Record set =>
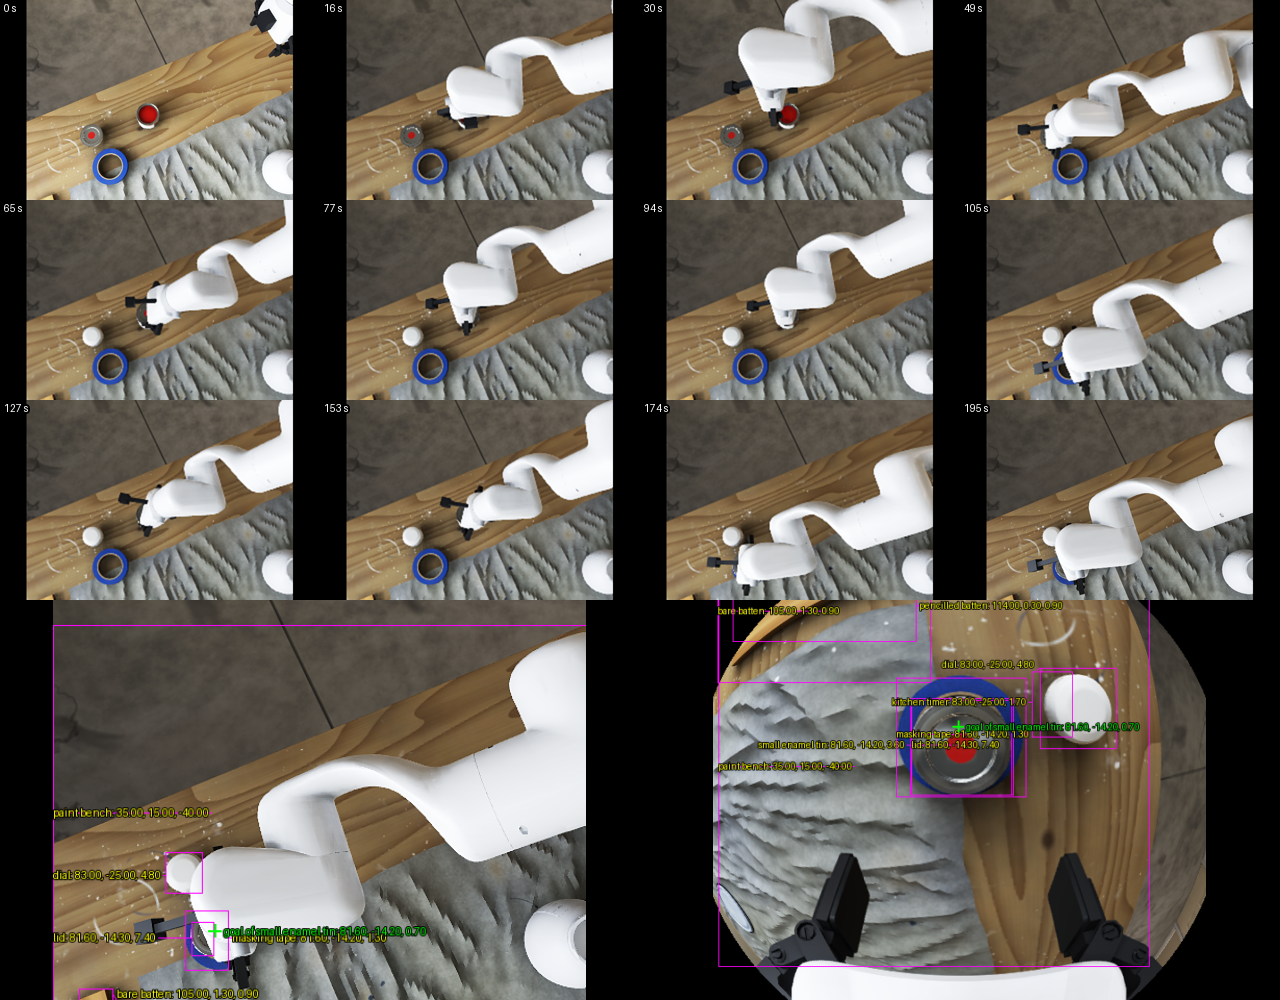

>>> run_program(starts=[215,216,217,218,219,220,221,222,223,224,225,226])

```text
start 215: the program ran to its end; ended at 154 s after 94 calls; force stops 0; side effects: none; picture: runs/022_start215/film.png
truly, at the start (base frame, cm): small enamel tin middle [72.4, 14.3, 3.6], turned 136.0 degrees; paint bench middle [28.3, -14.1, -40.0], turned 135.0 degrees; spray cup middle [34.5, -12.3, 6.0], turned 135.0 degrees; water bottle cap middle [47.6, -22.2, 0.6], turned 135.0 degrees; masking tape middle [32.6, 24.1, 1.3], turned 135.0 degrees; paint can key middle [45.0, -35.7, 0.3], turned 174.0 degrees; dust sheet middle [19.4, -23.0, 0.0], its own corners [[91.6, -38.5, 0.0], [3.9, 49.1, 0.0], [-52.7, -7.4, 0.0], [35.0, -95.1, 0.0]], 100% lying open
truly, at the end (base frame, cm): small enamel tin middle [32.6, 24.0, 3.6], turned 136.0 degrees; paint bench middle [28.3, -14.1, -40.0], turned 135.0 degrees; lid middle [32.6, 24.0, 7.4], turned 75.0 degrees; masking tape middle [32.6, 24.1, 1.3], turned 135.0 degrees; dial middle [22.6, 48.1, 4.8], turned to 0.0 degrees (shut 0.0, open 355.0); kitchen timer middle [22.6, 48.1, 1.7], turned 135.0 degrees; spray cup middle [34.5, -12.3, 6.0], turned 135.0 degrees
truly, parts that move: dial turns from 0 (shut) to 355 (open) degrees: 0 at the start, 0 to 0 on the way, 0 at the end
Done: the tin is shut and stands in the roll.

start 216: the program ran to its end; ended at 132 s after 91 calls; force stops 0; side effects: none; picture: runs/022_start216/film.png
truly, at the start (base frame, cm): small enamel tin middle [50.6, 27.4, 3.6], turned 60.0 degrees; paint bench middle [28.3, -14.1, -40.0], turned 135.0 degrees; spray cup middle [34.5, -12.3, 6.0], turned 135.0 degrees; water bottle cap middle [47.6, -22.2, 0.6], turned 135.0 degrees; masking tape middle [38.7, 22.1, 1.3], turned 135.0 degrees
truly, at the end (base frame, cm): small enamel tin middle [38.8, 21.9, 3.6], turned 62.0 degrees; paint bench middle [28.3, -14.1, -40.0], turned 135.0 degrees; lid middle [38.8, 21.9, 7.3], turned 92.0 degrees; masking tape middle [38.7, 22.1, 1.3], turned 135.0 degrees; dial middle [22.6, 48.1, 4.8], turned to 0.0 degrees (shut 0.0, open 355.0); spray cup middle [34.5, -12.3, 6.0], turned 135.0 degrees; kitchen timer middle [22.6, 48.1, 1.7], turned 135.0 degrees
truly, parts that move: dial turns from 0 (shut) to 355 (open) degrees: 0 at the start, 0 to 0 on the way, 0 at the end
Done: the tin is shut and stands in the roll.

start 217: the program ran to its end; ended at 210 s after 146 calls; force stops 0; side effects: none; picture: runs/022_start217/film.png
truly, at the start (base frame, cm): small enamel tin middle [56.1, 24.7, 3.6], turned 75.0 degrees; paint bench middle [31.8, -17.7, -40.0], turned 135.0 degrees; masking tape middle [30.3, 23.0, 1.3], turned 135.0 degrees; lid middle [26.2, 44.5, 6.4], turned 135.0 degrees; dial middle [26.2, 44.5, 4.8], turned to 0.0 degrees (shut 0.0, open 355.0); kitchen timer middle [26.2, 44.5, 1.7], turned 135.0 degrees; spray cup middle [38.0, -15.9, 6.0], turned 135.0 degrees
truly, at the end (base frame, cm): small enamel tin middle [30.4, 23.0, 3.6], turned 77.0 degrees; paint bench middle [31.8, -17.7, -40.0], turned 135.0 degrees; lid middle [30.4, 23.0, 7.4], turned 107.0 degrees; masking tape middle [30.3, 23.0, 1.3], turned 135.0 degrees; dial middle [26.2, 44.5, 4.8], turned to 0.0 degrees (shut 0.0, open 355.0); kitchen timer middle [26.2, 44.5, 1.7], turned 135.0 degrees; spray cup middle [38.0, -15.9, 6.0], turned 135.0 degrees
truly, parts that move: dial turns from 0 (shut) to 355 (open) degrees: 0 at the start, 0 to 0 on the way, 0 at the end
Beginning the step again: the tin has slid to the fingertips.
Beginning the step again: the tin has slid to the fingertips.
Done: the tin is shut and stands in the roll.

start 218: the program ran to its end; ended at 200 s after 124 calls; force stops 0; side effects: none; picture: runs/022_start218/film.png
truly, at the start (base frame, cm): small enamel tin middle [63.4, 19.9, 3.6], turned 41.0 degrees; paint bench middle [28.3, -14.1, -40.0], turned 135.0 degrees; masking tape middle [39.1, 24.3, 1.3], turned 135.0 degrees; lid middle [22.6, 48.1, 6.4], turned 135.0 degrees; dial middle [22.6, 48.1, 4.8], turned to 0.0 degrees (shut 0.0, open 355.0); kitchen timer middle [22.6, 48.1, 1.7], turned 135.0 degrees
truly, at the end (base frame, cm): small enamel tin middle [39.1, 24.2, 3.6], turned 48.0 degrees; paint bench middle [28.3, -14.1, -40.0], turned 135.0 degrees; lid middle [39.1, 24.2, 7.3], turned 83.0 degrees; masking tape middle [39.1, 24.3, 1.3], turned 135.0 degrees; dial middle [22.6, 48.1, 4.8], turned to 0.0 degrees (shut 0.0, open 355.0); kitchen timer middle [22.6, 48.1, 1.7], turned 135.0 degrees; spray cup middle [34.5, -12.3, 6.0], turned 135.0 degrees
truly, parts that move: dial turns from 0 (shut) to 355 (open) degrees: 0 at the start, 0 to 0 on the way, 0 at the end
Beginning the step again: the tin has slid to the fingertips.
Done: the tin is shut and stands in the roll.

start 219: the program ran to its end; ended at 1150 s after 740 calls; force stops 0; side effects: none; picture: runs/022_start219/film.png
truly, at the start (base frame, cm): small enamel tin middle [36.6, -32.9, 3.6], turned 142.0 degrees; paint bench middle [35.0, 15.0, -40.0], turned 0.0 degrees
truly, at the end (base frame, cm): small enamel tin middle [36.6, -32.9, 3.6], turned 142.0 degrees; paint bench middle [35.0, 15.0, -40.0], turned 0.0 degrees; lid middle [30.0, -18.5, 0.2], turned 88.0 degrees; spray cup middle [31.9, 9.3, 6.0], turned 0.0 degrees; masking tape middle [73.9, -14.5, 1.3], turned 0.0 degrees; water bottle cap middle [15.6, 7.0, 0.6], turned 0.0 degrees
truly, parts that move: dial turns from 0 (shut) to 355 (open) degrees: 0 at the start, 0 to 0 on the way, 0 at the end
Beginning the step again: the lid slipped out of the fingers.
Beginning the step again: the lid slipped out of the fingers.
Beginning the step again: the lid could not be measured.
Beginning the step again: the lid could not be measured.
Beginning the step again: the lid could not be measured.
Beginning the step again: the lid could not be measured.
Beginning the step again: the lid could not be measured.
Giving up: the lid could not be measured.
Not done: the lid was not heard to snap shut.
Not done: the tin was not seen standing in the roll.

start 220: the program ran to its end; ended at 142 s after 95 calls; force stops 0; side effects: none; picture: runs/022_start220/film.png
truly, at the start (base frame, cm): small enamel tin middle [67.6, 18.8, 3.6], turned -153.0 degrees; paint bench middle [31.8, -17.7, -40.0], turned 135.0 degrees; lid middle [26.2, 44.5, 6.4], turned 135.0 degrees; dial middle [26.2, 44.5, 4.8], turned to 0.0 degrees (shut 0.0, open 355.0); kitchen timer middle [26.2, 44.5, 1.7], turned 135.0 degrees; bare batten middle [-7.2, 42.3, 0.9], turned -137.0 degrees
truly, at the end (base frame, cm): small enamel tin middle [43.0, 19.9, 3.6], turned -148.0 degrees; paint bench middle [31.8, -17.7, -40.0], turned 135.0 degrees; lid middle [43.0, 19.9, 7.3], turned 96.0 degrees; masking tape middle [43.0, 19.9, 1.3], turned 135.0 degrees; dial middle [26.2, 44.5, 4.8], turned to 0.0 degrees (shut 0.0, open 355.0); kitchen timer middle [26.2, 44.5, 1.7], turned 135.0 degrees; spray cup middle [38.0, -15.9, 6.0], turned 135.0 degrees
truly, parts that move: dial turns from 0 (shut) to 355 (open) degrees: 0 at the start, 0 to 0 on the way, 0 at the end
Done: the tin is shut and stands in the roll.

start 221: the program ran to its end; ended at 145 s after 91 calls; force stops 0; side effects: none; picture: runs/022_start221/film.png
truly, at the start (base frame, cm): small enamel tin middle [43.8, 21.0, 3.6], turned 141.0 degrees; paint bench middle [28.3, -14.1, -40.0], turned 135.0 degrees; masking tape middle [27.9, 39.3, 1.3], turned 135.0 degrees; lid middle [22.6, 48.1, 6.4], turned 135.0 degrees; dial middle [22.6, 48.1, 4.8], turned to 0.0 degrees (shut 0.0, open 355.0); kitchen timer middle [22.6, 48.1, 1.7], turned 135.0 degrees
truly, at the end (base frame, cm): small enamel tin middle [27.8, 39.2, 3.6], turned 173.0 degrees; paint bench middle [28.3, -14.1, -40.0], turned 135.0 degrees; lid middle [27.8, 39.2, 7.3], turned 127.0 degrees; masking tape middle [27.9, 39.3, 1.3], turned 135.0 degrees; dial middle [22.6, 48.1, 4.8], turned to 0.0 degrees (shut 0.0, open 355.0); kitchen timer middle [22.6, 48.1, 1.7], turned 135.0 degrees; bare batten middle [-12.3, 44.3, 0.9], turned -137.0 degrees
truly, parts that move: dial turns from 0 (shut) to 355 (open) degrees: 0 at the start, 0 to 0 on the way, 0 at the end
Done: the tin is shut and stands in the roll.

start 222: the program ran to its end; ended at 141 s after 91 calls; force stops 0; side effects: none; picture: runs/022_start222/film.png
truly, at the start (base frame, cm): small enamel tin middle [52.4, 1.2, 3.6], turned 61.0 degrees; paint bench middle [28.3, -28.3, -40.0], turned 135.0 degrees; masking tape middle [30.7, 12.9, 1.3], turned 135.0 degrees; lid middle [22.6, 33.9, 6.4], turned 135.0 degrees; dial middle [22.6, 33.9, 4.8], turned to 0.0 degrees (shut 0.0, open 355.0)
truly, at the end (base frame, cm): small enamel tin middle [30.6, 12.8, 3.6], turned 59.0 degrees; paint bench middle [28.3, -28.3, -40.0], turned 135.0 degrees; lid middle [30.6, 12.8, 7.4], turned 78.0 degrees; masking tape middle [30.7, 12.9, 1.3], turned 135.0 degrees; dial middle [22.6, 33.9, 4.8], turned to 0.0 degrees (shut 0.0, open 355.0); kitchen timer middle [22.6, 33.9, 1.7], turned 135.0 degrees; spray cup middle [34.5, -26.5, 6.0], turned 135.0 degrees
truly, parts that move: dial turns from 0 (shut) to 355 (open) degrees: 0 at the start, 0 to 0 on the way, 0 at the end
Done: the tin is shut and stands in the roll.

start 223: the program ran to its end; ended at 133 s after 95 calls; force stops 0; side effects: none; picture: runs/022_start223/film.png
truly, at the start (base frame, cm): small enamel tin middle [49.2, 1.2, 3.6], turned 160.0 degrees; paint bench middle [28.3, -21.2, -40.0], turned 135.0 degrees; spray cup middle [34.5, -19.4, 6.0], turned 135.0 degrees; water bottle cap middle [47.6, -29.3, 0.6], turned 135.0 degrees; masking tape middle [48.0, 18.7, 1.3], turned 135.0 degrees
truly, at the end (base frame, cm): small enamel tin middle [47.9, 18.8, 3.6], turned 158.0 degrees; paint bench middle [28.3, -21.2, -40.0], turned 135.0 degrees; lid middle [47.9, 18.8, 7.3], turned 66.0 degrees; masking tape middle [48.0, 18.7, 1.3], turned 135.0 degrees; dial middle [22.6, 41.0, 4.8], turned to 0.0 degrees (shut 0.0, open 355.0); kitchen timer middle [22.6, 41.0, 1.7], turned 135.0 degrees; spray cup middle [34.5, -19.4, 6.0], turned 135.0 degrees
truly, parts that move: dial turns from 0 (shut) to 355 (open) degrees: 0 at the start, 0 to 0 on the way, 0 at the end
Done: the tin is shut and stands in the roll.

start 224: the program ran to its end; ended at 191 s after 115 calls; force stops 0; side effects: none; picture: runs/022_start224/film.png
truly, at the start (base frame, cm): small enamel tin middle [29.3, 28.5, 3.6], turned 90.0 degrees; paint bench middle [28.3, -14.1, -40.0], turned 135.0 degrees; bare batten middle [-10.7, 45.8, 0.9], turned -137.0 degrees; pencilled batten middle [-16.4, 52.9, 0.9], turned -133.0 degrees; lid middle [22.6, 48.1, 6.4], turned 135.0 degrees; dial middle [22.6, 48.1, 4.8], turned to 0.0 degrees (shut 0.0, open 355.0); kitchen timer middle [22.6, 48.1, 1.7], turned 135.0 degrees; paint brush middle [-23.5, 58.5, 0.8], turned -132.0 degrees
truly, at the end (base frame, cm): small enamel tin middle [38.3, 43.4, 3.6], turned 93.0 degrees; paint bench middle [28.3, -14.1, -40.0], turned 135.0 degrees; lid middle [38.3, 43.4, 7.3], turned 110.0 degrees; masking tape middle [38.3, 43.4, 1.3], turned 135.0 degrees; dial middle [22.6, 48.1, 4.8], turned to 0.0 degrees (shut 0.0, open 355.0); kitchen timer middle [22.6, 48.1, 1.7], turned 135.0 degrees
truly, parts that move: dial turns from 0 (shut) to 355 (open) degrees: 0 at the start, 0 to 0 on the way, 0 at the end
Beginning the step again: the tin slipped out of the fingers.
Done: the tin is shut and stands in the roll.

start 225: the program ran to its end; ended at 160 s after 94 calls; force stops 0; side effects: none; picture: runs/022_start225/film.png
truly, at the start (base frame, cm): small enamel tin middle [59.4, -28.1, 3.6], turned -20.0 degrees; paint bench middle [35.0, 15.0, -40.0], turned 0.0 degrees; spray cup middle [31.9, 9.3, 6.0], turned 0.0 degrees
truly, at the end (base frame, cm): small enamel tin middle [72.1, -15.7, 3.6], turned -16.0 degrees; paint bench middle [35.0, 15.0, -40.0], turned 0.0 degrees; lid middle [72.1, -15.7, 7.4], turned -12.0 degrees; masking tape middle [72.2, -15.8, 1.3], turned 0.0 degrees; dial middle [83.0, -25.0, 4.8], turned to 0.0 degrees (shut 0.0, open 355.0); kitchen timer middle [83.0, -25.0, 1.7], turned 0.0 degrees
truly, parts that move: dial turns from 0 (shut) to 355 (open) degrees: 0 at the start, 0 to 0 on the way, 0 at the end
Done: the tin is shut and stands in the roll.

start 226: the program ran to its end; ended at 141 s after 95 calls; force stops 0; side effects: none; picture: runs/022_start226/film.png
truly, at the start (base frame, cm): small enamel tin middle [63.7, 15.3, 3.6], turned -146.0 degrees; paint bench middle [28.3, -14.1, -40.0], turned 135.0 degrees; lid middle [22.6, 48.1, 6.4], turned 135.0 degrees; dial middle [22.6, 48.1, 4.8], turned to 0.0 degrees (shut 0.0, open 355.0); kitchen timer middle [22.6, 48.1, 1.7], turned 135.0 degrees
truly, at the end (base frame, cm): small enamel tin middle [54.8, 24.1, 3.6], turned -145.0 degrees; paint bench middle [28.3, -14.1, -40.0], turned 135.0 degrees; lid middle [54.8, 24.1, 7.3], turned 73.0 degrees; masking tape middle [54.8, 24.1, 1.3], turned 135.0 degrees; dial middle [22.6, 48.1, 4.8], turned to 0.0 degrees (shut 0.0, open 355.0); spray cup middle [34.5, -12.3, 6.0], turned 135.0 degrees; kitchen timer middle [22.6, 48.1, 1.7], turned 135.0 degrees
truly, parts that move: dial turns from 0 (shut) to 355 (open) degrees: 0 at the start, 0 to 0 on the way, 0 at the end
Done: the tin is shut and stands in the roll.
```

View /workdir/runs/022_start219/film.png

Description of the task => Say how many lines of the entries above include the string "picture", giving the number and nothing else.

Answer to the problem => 12